Among the groups who have prominent members operating in this way over the last quarter century and longer are Lebanese Americans, Nigerian Americans, Iranian Americans, Cuban Americans, and Venezuelan Americans. These groups emigrated relatively (or in Venezuelans’ case veryrecently to America in small numbers. A disproportionate number of them are upper-middle class or elites who benefited from American-backed regimes then left their countries after Muslim or communist governments overthrew those regimes. They accessed America thanks to immigration and refugee policies meant to attract foreign elites to service America’s military corporate complex, and they have paid back their debt to our empire and benefited in the process. They are active in pushing America’s government into operations against their home countries’ governments based on their “specialized” and “inside” knowledge of these countries; and they are also all connected, directly or at some degree removed, to each other.
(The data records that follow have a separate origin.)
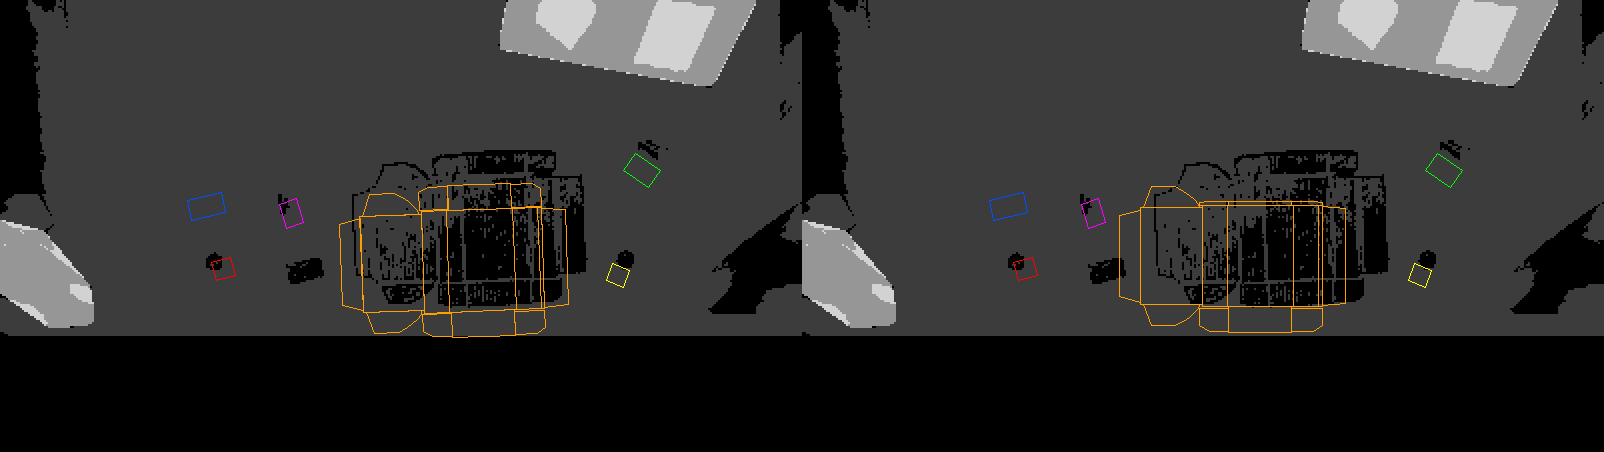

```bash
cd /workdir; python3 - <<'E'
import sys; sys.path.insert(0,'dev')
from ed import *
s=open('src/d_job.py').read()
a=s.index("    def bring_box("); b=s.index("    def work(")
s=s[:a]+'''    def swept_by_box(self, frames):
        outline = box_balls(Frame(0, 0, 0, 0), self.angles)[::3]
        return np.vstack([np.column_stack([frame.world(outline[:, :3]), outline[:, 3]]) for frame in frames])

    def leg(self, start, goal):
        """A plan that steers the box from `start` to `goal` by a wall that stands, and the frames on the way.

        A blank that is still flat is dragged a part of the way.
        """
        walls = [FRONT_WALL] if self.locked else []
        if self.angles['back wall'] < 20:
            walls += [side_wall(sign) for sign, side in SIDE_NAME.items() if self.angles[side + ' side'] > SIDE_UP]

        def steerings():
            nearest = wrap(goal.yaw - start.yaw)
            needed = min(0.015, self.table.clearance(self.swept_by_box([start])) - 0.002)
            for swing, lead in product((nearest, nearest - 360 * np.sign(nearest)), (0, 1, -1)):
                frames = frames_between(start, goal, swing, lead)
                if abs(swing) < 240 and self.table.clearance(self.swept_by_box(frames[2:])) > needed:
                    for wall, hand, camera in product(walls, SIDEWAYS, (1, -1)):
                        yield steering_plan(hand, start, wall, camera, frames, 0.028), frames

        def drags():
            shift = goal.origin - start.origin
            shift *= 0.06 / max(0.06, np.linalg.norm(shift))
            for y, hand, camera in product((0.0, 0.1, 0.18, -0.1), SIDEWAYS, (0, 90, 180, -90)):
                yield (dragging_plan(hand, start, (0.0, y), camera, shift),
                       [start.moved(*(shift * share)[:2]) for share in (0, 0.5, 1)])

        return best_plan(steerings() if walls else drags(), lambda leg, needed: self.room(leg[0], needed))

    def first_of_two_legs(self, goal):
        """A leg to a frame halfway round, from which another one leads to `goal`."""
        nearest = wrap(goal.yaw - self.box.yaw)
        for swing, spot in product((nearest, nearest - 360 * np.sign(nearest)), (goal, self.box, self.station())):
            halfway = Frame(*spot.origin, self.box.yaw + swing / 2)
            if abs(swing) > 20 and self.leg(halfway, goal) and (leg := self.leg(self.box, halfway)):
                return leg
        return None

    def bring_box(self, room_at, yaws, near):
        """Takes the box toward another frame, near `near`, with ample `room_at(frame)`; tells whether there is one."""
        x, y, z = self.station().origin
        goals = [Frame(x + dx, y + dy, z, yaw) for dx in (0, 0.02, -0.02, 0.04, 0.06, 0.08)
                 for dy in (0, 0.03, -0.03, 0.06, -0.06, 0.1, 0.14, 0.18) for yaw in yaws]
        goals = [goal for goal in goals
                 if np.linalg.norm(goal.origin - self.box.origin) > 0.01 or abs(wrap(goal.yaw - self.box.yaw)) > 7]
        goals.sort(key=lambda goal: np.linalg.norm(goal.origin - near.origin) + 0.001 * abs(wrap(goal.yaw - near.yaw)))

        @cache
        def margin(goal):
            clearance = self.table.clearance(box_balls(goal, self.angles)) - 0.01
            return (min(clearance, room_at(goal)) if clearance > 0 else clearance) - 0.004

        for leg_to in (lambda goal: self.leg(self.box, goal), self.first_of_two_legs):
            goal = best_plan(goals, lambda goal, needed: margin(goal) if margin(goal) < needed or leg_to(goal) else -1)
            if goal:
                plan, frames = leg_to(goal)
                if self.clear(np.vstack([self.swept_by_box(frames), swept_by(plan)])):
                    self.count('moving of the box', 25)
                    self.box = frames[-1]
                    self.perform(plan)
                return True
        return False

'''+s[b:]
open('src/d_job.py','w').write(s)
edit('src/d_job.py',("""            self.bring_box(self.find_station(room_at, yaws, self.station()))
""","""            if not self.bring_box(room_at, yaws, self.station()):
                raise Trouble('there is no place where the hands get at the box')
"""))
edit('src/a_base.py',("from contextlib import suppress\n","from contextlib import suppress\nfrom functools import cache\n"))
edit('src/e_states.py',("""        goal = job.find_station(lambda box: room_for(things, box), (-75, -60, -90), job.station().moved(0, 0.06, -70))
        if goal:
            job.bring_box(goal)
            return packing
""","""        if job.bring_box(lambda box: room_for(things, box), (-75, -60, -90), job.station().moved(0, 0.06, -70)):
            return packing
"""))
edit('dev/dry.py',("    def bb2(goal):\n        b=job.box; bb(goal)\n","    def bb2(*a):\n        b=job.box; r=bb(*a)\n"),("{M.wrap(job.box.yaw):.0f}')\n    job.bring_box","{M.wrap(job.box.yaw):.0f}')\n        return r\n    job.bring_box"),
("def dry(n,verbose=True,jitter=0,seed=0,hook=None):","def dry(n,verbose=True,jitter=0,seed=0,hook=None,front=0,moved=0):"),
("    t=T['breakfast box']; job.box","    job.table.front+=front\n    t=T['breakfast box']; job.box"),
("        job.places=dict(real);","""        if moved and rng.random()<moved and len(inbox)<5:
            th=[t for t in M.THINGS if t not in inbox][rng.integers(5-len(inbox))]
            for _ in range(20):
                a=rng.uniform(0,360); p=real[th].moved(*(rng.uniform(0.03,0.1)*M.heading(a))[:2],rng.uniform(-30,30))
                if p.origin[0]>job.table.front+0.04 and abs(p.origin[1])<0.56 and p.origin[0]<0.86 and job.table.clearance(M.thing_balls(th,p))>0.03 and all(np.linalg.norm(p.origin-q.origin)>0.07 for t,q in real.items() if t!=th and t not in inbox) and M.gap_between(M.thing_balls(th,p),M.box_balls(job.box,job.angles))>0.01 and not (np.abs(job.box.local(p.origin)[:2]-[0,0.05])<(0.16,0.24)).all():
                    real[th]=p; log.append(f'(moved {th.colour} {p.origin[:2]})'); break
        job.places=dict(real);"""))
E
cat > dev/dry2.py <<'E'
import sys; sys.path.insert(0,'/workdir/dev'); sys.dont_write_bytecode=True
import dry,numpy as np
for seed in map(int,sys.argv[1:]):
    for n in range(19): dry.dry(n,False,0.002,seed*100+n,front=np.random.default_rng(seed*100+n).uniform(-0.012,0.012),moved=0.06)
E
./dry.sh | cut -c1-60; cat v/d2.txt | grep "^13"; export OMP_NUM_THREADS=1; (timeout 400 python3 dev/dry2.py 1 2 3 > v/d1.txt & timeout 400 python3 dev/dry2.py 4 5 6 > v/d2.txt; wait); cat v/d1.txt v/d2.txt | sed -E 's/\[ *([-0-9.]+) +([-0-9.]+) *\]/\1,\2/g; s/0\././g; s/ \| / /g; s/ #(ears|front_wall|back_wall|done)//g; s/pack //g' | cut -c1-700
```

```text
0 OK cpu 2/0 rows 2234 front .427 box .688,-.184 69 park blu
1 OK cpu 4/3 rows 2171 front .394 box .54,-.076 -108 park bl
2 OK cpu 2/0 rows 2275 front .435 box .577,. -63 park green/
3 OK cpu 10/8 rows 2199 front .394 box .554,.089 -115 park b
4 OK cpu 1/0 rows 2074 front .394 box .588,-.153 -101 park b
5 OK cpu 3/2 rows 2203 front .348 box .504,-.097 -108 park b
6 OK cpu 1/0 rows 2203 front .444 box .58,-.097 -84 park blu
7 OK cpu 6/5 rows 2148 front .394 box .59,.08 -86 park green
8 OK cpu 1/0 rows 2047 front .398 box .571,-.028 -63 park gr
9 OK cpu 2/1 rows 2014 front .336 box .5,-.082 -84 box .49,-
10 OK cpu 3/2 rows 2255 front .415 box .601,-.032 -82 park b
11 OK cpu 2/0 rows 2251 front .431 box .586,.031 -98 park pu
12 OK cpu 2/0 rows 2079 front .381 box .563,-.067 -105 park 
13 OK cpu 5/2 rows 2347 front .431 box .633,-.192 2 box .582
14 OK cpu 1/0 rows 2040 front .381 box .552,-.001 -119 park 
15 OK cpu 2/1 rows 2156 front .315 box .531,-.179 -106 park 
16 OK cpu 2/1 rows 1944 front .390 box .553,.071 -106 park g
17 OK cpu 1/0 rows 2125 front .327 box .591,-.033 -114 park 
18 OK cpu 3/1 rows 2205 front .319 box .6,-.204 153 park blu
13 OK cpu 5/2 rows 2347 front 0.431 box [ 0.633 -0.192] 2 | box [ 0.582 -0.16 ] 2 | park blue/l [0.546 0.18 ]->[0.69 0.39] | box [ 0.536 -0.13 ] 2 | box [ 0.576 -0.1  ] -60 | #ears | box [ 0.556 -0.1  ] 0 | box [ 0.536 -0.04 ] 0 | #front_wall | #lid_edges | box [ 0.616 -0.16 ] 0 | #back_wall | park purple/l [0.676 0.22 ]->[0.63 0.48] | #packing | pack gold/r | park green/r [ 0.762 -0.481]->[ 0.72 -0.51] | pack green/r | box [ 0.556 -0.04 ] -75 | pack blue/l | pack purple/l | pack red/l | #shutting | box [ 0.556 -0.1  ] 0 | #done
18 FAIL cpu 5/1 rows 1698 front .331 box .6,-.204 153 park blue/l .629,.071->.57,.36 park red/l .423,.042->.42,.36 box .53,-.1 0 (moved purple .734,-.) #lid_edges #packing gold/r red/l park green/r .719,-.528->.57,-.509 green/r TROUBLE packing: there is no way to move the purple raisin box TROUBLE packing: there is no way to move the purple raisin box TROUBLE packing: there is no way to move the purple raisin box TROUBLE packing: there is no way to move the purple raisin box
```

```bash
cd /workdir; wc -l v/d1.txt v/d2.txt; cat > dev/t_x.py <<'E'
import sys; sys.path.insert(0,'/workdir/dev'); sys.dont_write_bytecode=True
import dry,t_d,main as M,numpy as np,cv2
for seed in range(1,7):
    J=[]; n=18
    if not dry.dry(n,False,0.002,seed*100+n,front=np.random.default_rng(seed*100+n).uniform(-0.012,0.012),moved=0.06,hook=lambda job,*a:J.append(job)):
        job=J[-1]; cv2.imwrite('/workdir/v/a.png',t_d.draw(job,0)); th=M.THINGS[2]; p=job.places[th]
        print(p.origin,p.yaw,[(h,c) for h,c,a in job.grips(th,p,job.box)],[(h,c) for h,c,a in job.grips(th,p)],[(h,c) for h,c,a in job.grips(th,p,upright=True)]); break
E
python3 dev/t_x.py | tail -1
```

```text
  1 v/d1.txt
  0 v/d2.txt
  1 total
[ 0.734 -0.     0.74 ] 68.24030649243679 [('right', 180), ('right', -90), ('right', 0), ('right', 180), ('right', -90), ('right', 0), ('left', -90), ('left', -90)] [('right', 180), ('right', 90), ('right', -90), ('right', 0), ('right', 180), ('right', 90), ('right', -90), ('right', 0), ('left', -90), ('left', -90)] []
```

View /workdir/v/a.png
If many of these operators call themselves freedom fighters, there’s a less flattering phrase for them, one supplied most memorably by the late Palestinian intellectual Edward Said. That term is “native informant”: non-Western imperial operators cut off from their countrymen who gain status in western capitals via access to academic or media circles, then gain influence telling imperial operators what they want to hear about the countries they want to invade. In Said’s brutal rendering, they are people who speak of America as “an imperial collectivity which, along with Israel, never does anything wrong.” Said coined the term “native informant” in April 2003, a month after the W. Bush administration invaded Iraq. He was describing the Lebanese American academic and Iraq War booster Fouad Ajami, whom he called one of the few “accredited Middle East experts identified long ago as having the most influence over American Middle East policy”—and Ajami’s career in many ways sets the model for the native informant breed.

Like Maria Corina Machado in the autumn of 2025, Ajami’s career culminated in the autumn of 2002 when he supplied an American presidential administration with the native and expert justification to invade a sovereign nation. According to a much-cited speech that Vice President Richard B. Cheney gave seven months before the war:

“…the Middle East expert Professor Fouad Ajami predicts that after liberation, the streets in Basra and Baghdad are ‘sure to erupt in joy in the same way the throngs in Kabul greeted the Americans.’ Extremists in the region would have to rethink their strategy of Jihad. Moderates throughout the region would take heart. And our ability to advance the Israeli-Palestinian peace process would be enhanced, just as it was following the liberation of Kuwait in 1991.”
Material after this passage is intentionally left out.